「──あっはっはっ!」


 ふいに、明るい笑い声が響き渡りました。
 幼子とガーゴイルを両脇に抱えて傍観していた魔女のものです。
 周囲の視線を一身に集めた彼女は、くすくすと笑いながら近づいてきました。
 ガーゴイルは残りましたが、幼子の方は魔女の真っ黒いスカートの裾を握ってちょこちょことついてきます。彼らはどういう関係なのか、私はまだ何も知りません。
 幼子を連れた魔女は、地面にへたり込んだままのドラゴン娘の横で立ち止まり、口を開きました。

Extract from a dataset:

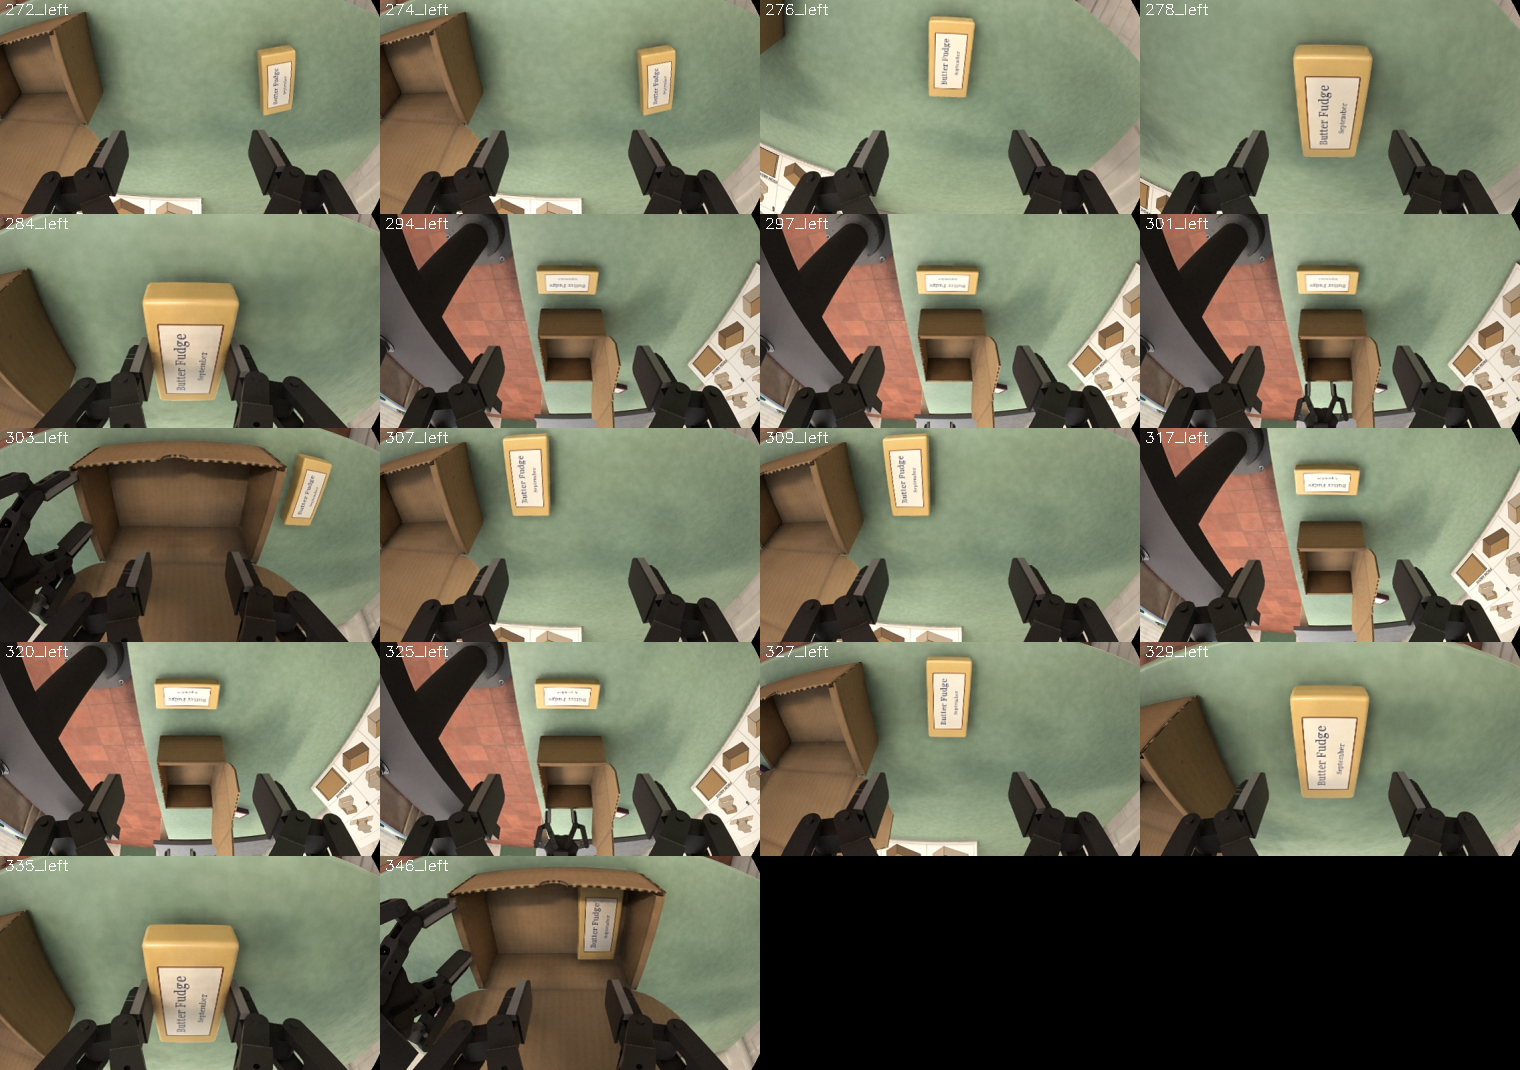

「命拾いをしたな、クラーラ姫。魔王の子に感謝するといい」
「な、なによ……」
「族長の名代でありながら、お前さんはもう少しで一族を滅すところだったんだ。厭世主義者でもなければ、魔王の逆鱗になんぞ触れるものではないよ」
「……っ」

 ドラゴン娘はぐっと唇を噛み締め、魔女を睨み上げます。
 魔女の提案通りに私に感謝するような素振りもありません。
 とはいえ、私とて別に彼女のためにアンガーマネジメントの話を持ち出したわけではなく、単に講座で習ったことの正否を検証しただけです。
 感謝などされなくても、まったく問題ありません。
 そうこうしているうちに、魔女は幼子を抱き上げてこちらに近づいてきます。
 魔女はギュスターヴほどではないにしろ長身なため、彼女に抱っこされた幼子と私は目線が同じくらいになりました。
 
「末っ子が世話になったね。どうもありがとう、魔王の子」
「どういたしまして。その子はやはり、魔女の方のお子さんなのですか?」
「ああ、そうだよ。私によく似ているだろう?」
「ええ、確かに。あなたに似て可愛らしいですね。それと……」

 幼子は、格好も含めて母親である魔女によく似ていましたが、その背にある翼は足下にへたりこんだままのドラゴン娘のそれとそっくりでした。

「もしかして、複雑なご家庭なんです?」
「もしかしなくとも複雑なご家庭なんだ」

 私がこそこそと耳元に囁くと、ギュスターヴはうんうんと頷きます。
 それを微笑ましそうに眺めていた魔女でしたが、再びドラゴン娘に声をかけました。